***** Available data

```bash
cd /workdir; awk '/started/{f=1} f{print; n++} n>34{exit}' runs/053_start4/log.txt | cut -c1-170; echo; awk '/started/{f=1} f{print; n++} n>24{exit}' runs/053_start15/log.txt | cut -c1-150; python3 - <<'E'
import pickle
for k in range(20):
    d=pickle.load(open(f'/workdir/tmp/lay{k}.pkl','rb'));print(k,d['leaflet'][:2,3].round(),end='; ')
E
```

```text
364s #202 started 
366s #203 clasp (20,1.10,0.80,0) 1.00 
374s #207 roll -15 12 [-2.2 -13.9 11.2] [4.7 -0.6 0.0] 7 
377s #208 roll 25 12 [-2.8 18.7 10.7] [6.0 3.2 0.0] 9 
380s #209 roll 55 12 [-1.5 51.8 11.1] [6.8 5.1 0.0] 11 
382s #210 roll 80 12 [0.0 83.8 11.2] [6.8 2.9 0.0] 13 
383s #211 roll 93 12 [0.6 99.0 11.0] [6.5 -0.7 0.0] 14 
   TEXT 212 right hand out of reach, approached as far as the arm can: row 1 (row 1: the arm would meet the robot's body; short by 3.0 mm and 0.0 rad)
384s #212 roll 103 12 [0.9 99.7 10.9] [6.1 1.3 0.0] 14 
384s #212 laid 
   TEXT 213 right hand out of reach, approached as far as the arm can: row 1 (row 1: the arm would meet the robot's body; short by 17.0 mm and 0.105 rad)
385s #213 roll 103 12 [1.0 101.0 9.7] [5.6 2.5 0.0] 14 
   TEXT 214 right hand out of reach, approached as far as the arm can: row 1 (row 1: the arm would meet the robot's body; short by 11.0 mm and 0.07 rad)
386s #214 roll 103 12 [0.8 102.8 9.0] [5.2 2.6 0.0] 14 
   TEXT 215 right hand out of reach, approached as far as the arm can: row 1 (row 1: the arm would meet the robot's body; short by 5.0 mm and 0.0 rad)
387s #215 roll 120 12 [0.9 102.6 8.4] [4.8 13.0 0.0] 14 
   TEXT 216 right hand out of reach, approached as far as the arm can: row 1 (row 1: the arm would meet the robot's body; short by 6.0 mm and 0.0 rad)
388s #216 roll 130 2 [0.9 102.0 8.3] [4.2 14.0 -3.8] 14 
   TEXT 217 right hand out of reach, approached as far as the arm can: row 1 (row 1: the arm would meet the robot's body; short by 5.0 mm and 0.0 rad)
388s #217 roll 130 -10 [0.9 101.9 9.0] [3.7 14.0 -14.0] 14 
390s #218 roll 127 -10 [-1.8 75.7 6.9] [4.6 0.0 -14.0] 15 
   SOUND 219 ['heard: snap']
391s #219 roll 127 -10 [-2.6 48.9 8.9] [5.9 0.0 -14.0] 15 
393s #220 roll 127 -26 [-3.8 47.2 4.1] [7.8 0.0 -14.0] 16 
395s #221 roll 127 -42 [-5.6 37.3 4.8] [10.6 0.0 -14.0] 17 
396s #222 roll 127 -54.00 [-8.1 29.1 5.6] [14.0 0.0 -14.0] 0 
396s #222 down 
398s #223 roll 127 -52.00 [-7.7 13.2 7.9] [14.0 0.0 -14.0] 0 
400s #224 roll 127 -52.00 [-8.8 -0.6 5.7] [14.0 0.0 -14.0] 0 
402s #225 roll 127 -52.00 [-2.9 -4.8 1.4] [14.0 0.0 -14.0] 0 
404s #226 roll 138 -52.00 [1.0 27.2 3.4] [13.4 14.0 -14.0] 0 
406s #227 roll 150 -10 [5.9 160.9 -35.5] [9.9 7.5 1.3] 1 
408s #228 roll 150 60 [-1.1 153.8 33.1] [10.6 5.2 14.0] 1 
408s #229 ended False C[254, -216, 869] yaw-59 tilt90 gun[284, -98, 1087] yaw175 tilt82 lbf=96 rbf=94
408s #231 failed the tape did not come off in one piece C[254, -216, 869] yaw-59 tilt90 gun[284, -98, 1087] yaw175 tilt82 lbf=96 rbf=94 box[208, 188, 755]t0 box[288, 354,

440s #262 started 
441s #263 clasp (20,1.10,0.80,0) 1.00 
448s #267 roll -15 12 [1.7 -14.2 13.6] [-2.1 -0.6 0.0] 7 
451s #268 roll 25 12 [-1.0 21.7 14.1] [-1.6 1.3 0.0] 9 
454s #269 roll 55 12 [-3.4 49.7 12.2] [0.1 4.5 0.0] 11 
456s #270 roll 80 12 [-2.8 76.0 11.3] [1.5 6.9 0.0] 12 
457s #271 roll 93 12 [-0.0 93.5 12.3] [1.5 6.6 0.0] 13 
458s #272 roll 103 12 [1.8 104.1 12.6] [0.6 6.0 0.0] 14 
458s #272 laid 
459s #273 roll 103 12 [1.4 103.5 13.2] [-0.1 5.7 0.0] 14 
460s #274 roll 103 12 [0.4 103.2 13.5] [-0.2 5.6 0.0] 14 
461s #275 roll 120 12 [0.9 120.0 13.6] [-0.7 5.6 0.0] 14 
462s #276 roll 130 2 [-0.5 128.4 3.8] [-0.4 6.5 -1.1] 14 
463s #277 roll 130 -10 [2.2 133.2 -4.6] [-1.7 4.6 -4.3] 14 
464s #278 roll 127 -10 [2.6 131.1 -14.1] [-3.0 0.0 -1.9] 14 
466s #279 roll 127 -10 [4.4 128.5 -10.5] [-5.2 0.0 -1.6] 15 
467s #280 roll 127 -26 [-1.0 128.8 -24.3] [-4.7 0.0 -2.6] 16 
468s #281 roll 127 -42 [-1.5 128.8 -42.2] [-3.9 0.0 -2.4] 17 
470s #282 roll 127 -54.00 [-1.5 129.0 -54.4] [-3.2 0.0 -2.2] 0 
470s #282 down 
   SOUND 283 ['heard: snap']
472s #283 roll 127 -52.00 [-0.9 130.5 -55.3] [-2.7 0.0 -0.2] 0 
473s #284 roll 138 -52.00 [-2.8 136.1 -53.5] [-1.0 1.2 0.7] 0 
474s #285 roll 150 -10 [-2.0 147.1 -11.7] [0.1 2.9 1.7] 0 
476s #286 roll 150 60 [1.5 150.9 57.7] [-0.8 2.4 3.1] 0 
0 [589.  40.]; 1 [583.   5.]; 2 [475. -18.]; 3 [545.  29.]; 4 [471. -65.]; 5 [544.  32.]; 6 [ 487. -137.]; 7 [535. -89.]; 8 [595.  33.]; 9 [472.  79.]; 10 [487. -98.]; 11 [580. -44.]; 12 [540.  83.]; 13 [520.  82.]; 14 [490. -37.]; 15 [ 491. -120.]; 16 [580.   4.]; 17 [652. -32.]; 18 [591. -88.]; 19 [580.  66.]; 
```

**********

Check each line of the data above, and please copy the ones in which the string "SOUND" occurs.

   SOUND 219 ['heard: snap']
   SOUND 283 ['heard: snap']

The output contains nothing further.